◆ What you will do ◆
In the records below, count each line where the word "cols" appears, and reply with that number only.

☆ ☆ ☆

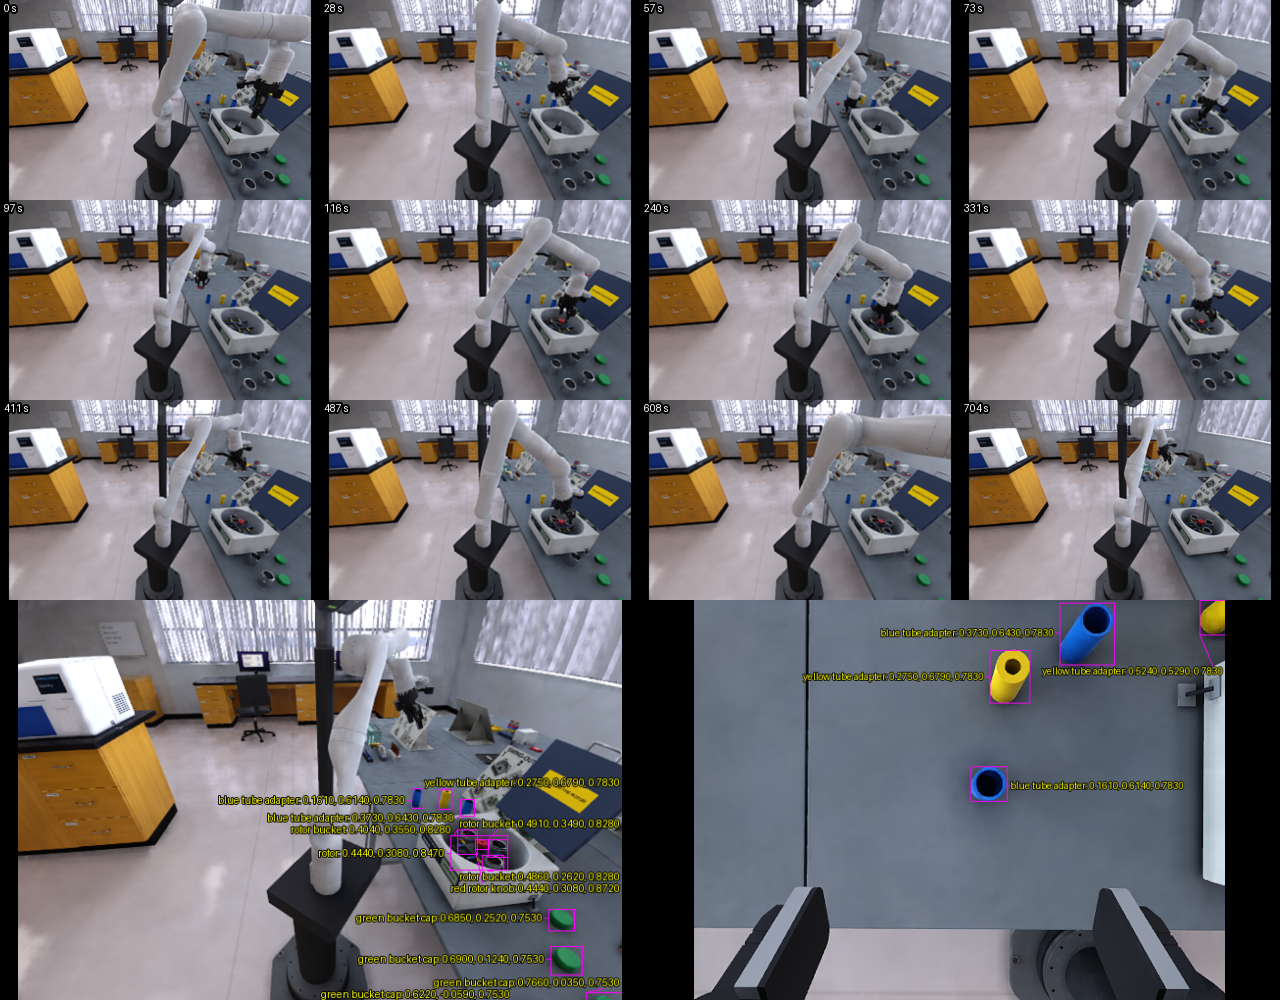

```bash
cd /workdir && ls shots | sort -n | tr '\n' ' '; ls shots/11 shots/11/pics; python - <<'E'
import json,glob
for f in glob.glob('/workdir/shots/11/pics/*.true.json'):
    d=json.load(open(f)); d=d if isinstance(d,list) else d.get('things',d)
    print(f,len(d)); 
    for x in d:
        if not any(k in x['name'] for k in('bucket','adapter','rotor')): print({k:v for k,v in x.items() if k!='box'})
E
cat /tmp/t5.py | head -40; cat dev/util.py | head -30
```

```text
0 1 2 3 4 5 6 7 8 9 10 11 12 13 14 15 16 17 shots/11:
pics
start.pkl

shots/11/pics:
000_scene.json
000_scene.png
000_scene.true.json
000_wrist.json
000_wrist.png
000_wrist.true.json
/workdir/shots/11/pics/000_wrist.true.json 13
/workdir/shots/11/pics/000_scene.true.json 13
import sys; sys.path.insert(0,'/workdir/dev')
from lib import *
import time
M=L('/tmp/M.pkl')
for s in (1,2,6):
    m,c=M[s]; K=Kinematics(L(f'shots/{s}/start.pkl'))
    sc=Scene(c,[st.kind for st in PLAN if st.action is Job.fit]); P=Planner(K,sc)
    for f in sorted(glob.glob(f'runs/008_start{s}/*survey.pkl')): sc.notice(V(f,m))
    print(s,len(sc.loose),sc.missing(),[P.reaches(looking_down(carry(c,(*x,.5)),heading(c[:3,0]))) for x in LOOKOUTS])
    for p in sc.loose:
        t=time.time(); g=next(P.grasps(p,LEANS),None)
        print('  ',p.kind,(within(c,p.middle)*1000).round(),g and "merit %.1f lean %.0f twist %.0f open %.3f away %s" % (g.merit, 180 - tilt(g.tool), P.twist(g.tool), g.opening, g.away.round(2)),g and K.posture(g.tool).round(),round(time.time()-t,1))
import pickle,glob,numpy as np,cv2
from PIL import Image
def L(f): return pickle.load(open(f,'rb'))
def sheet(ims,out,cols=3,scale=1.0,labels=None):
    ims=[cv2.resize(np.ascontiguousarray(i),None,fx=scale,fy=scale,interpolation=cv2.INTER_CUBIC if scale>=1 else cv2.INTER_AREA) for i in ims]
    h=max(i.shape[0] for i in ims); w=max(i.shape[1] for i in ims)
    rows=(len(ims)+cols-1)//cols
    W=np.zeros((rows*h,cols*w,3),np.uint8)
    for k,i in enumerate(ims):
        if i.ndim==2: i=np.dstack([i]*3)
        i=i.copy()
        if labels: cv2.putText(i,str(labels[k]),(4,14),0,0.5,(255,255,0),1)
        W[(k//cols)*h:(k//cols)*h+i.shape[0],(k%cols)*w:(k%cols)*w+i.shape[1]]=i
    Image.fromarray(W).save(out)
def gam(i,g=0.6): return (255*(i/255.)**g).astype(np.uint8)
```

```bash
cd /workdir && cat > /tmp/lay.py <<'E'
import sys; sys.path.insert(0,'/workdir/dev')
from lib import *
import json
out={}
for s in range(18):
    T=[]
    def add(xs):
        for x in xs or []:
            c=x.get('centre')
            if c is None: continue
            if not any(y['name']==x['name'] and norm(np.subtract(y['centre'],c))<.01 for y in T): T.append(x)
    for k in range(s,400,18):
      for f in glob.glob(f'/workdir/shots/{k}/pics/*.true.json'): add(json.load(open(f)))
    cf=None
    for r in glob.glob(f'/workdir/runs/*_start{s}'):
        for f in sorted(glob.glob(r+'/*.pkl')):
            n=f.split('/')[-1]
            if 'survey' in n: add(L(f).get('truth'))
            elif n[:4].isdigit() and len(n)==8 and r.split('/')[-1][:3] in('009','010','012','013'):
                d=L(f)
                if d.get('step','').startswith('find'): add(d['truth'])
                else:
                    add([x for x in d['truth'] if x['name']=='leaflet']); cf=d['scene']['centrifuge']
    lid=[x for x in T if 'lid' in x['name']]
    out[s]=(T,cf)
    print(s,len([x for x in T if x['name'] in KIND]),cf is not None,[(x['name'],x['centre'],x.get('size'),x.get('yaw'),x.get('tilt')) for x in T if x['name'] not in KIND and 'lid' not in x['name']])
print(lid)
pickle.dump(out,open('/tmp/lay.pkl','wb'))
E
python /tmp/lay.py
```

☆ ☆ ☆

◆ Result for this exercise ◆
4